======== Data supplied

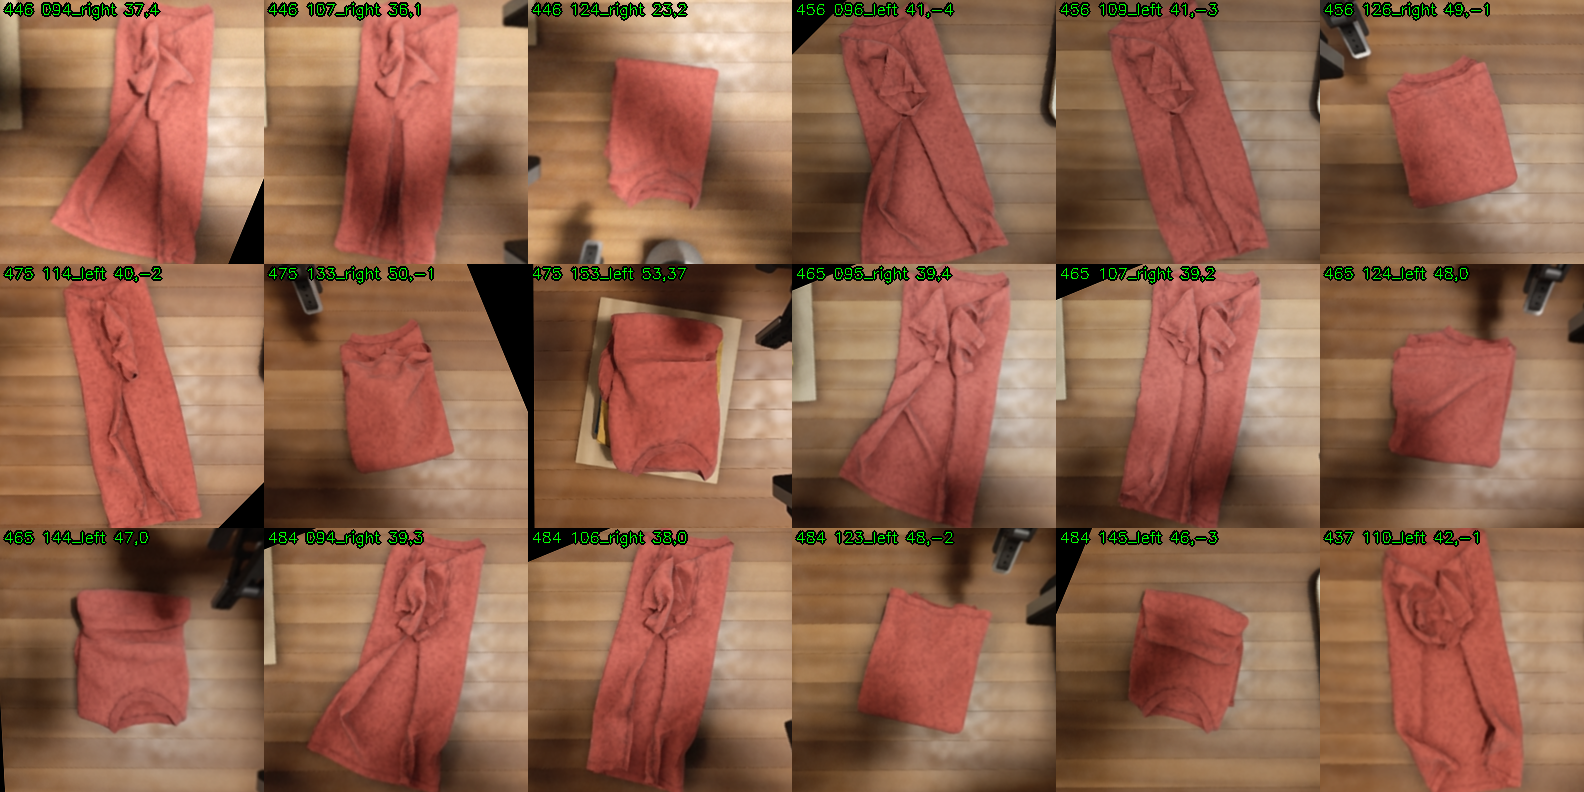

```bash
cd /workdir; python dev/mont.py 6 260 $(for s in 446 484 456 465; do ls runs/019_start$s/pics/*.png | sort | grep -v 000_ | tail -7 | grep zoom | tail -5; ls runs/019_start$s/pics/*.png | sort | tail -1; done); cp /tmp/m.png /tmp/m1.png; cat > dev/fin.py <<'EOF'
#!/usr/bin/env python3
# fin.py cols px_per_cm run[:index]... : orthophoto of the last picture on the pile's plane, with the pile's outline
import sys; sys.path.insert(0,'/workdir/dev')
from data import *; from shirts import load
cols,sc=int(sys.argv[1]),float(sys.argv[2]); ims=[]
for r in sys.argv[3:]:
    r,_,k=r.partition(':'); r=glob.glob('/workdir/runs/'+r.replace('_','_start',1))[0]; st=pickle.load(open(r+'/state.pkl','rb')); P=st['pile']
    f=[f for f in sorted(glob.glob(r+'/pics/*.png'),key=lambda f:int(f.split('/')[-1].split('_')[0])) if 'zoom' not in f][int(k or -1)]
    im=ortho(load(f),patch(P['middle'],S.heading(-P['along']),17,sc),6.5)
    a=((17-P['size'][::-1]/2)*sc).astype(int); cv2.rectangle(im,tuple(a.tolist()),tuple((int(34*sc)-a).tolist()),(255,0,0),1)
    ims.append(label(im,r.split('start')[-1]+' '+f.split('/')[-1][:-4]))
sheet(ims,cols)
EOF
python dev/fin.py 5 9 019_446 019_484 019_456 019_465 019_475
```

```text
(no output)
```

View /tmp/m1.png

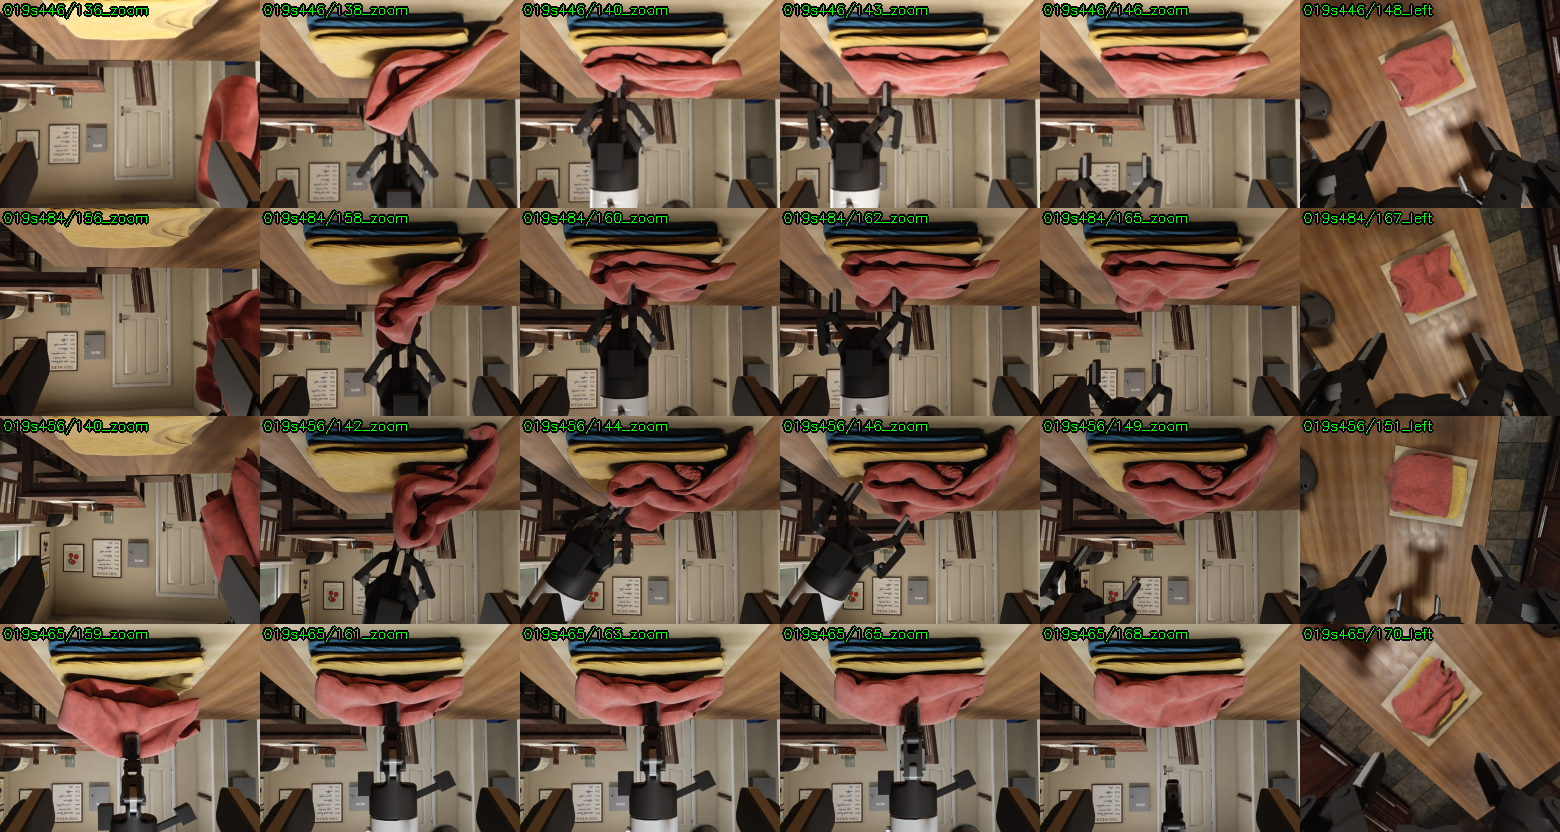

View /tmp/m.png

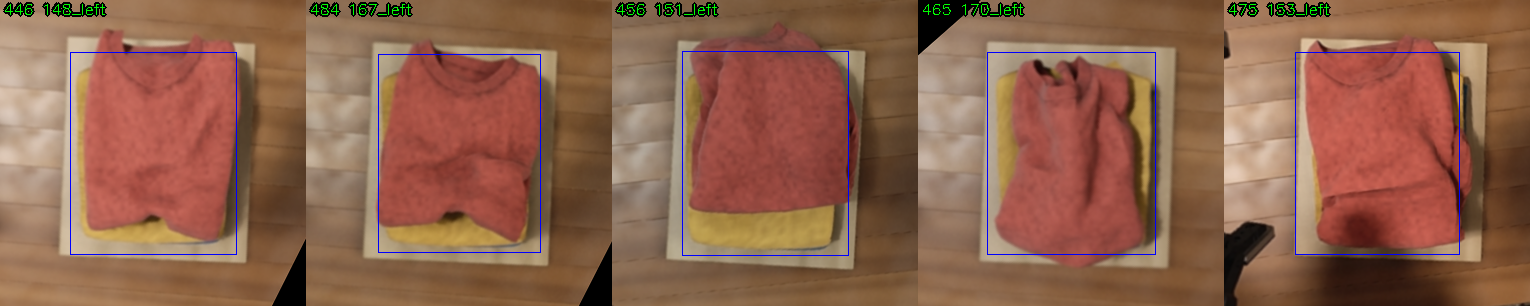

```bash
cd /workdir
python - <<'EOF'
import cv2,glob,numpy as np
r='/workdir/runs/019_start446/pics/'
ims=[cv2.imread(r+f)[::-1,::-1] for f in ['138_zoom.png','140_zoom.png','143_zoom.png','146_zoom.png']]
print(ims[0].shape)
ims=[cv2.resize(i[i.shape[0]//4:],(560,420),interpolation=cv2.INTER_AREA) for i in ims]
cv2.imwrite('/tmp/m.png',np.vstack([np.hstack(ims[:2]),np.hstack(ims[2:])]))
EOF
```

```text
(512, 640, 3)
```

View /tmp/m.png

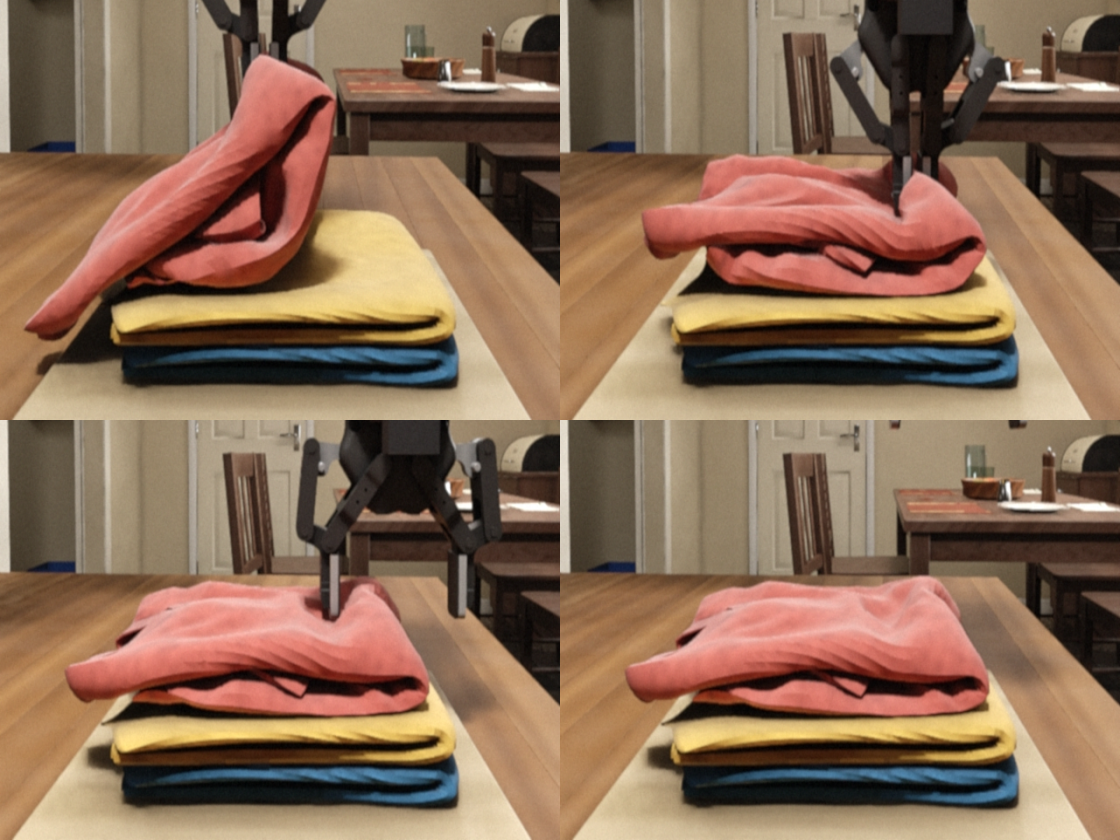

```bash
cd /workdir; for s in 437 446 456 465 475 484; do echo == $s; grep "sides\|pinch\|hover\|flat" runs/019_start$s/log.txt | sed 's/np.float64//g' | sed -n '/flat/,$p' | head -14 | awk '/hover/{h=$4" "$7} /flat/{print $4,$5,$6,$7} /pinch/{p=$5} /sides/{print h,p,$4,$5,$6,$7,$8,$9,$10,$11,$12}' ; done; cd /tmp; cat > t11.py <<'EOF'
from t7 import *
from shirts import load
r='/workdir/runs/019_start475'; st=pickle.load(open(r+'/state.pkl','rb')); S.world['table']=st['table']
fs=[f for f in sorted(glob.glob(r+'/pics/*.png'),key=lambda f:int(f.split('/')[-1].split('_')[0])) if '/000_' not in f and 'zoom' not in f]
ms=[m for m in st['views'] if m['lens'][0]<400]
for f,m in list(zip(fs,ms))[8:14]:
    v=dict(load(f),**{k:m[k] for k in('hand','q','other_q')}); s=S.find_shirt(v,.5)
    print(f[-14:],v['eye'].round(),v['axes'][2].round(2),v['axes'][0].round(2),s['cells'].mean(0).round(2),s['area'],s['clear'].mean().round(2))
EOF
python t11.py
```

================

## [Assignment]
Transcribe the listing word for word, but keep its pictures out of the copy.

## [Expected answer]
```bash
cd /workdir; python dev/mont.py 6 260 $(for s in 446 484 456 465; do ls runs/019_start$s/pics/*.png | sort | grep -v 000_ | tail -7 | grep zoom | tail -5; ls runs/019_start$s/pics/*.png | sort | tail -1; done); cp /tmp/m.png /tmp/m1.png; cat > dev/fin.py <<'EOF'
#!/usr/bin/env python3
# fin.py cols px_per_cm run[:index]... : orthophoto of the last picture on the pile's plane, with the pile's outline
import sys; sys.path.insert(0,'/workdir/dev')
from data import *; from shirts import load
cols,sc=int(sys.argv[1]),float(sys.argv[2]); ims=[]
for r in sys.argv[3:]:
    r,_,k=r.partition(':'); r=glob.glob('/workdir/runs/'+r.replace('_','_start',1))[0]; st=pickle.load(open(r+'/state.pkl','rb')); P=st['pile']
    f=[f for f in sorted(glob.glob(r+'/pics/*.png'),key=lambda f:int(f.split('/')[-1].split('_')[0])) if 'zoom' not in f][int(k or -1)]
    im=ortho(load(f),patch(P['middle'],S.heading(-P['along']),17,sc),6.5)
    a=((17-P['size'][::-1]/2)*sc).astype(int); cv2.rectangle(im,tuple(a.tolist()),tuple((int(34*sc)-a).tolist()),(255,0,0),1)
    ims.append(label(im,r.split('start')[-1]+' '+f.split('/')[-1][:-4]))
sheet(ims,cols)
EOF
python dev/fin.py 5 9 019_446 019_484 019_456 019_465 019_475
```

```text
(no output)
```

View /tmp/m1.png


View /tmp/m.png


```bash
cd /workdir
python - <<'EOF'
import cv2,glob,numpy as np
r='/workdir/runs/019_start446/pics/'
ims=[cv2.imread(r+f)[::-1,::-1] for f in ['138_zoom.png','140_zoom.png','143_zoom.png','146_zoom.png']]
print(ims[0].shape)
ims=[cv2.resize(i[i.shape[0]//4:],(560,420),interpolation=cv2.INTER_AREA) for i in ims]
cv2.imwrite('/tmp/m.png',np.vstack([np.hstack(ims[:2]),np.hstack(ims[2:])]))
EOF
```

```text
(512, 640, 3)
```

View /tmp/m.png


```bash
cd /workdir; for s in 437 446 456 465 475 484; do echo == $s; grep "sides\|pinch\|hover\|flat" runs/019_start$s/log.txt | sed 's/np.float64//g' | sed -n '/flat/,$p' | head -14 | awk '/hover/{h=$4" "$7} /flat/{print $4,$5,$6,$7} /pinch/{p=$5} /sides/{print h,p,$4,$5,$6,$7,$8,$9,$10,$11,$12}' ; done; cd /tmp; cat > t11.py <<'EOF'
from t7 import *
from shirts import load
r='/workdir/runs/019_start475'; st=pickle.load(open(r+'/state.pkl','rb')); S.world['table']=st['table']
fs=[f for f in sorted(glob.glob(r+'/pics/*.png'),key=lambda f:int(f.split('/')[-1].split('_')[0])) if '/000_' not in f and 'zoom' not in f]
ms=[m for m in st['views'] if m['lens'][0]<400]
for f,m in list(zip(fs,ms))[8:14]:
    v=dict(load(f),**{k:m[k] for k in('hand','q','other_q')}); s=S.find_shirt(v,.5)
    print(f[-14:],v['eye'].round(),v['axes'][2].round(2),v['axes'][0].round(2),s['cells'].mean(0).round(2),s['area'],s['clear'].mean().round(2))
EOF
python t11.py
```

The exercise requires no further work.